First Conflict Tower payoff:
"By portraying the Bible as essentially one long text message from a deity who hasn’t quite figured out how to self-edit, these publishers are putting it in direct competition with the thousand other similarly draped media productions screaming for teenage approval. Given the choice between a secular source that honestly wants to engage with their concerns and a Bible that is cynically aping an interest in order to keep itself stumbling along another couple of centuries, there’s little doubt about where a modern adolescent will turn."

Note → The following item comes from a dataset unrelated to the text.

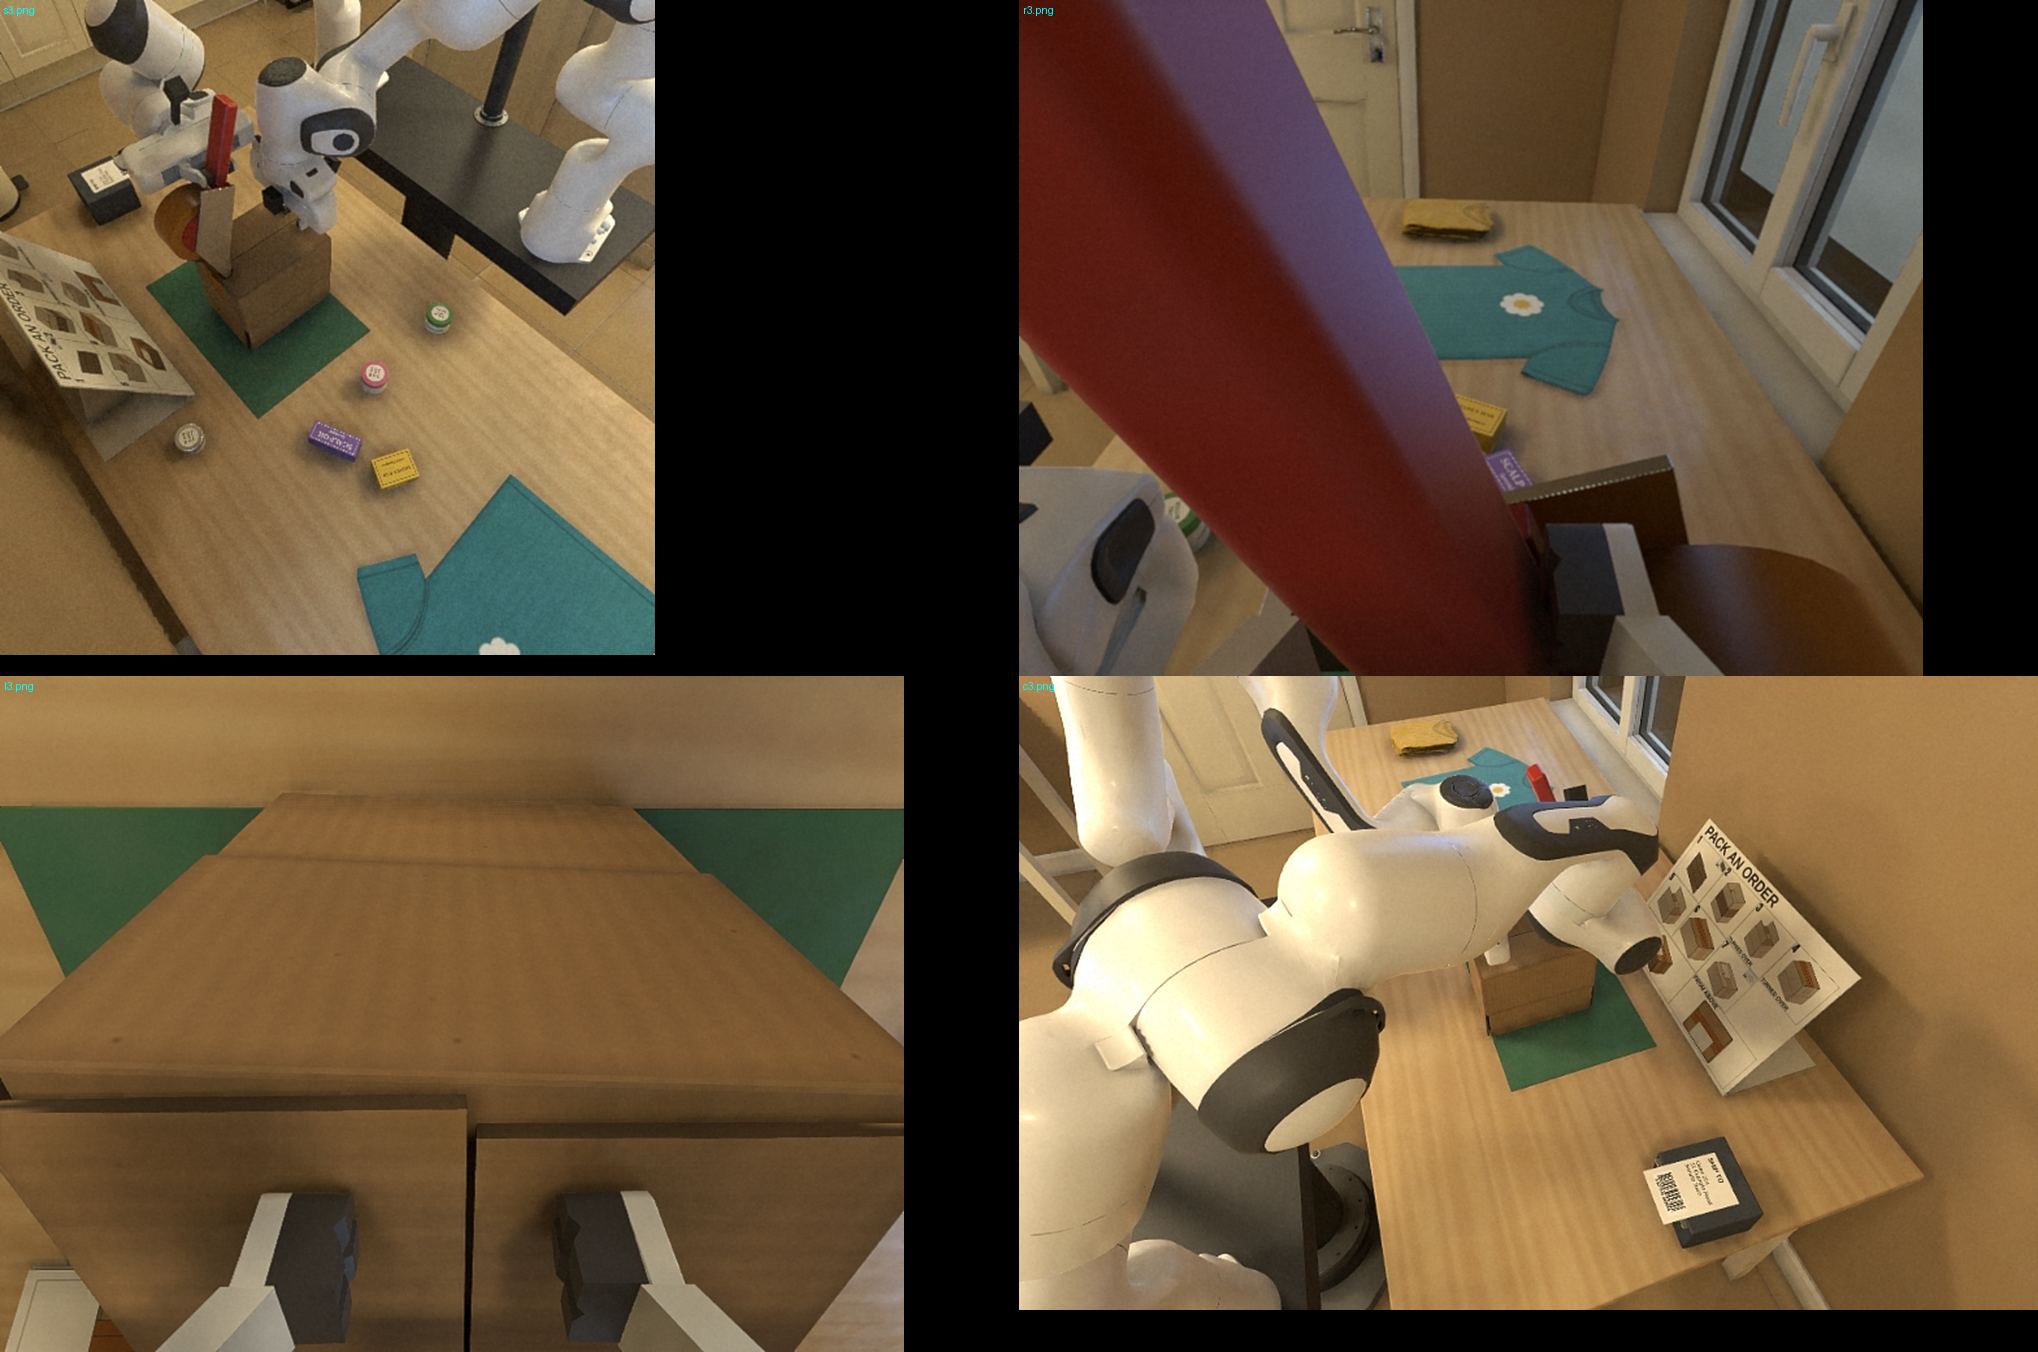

As a Christian, an aesthete, and a human being, I heartily agree with DeBakcsy’s scathing critique of accessory Bibles. In fact, as I grew up being bombarded with such monstrously packaged, tendentiously framed, and nakedly manipulative messages, I would dare say that the kitsch of Christian pop-culture may well have been the greatest threat my faith needed to survive. However, I don’t find it particularly surprising, nor do I consider it to be a new development, at least not in a larger sense. Ever since Emperor Constantine bowed the knee in 313, thereby ushering much of the empire into at least a nominal affiliation with the church, Christianity has been big enough to draw a massive crowd, which in turn, as in all other fora, draws droves of power mongers and would-be gatekeepers all eager to get their grubby fingers on a piece of the action, usually under the guise of “protecting the faith” or some such. The organized church, like so many other organizations, whenever it succeeds too much, is always in danger of becoming little more than a country club where power brokers rub shoulders and make important decisions in back rooms. So it goes whenever you get people together and force them to make decisions as a group. And this is why Augustine’s distinction of the visible vs. the invisible church is of the utmost importance. As I see it, every age since the foundation of the Christian religion has inflected the institution in both glorious and appalling ways. This again should not surprise, as both culture and faith are carried by the same organism. That an age of unrivaled consumerism and mass-media manipulation should spawn the gimmick Bible seems to me inevitable. Is it more gaudy than Vegas, more vapid than the home shopping network, or more intellectually dishonest than network news? More incongruous, to be sure.
I had a "cartoon" bible when I was a kid. It was in three paperback volums, the art was good, it faithfully followed most of the major tales that a kid could get it's head around. I probably read individual stories a hundred times. I'd say that it was one of the foundational works of my cultural literacy. While I can't say much about the other works described here I do plan on buying my child a cartoon bible. I am not going to buy the action bible shown in the piece, but a somewhat less sensationally produced one. I can't think of a better way to introduce the fables in the bible to my child and it's a matter I've considered long and hard.
I just want to read the "sidebar text messages from God" in the book of Revelations... Christian publishers really jumped the shark. The most effective (from a evangelical and positive long-term impact POV) gimmick Bible was Gideon's, by far. Instead of dumbing down the text they focused on a really kind of genius chain of distribution, getting their text to millions of people in moments of quiet isolation and detachment from their normal distractions.
The Gideons are pretty brilliant, no mistakin'. And props to them for proceeding with an element of subtlety. Still, I think the benchmark for Christian publishers is still Johannes Gutenberg. Now, that man could set some type! Actually, I'm wistful for the days of books being laboriously copied by hand onto expensive sheets of vellum made from animal skin. It's not that I begrudge the animals their skin, quite the contrary. Papyrus would have been way more cruelty free, though longevity issues might have arisen (as they most likely will with digitally encoded media, incidentally -- perhaps a blessing). It's just that nothing got published by accident, or as some kind of half-assed afterthought, or inevitably, by rote, at the hands of disinterested script grinders working to fill an anticipated demand. There were doubtless no "Zombie Apocalypse Worst-Case Scenario Survival Guides" in the outhouses of the thirteenth century peasants. (Though I must admit, of frivolous publications, that is one of my favorite).
The companion of the survival guide; World War Z, is actually a quite thoughtful look at the world through the lens of zombies. That sentence might come off as a bit of mindless post-modernist thinking but I think there's genuine value in both books despite the apparent triviality of them. Although I certainly agree that a lot of what is published today is useless or vain.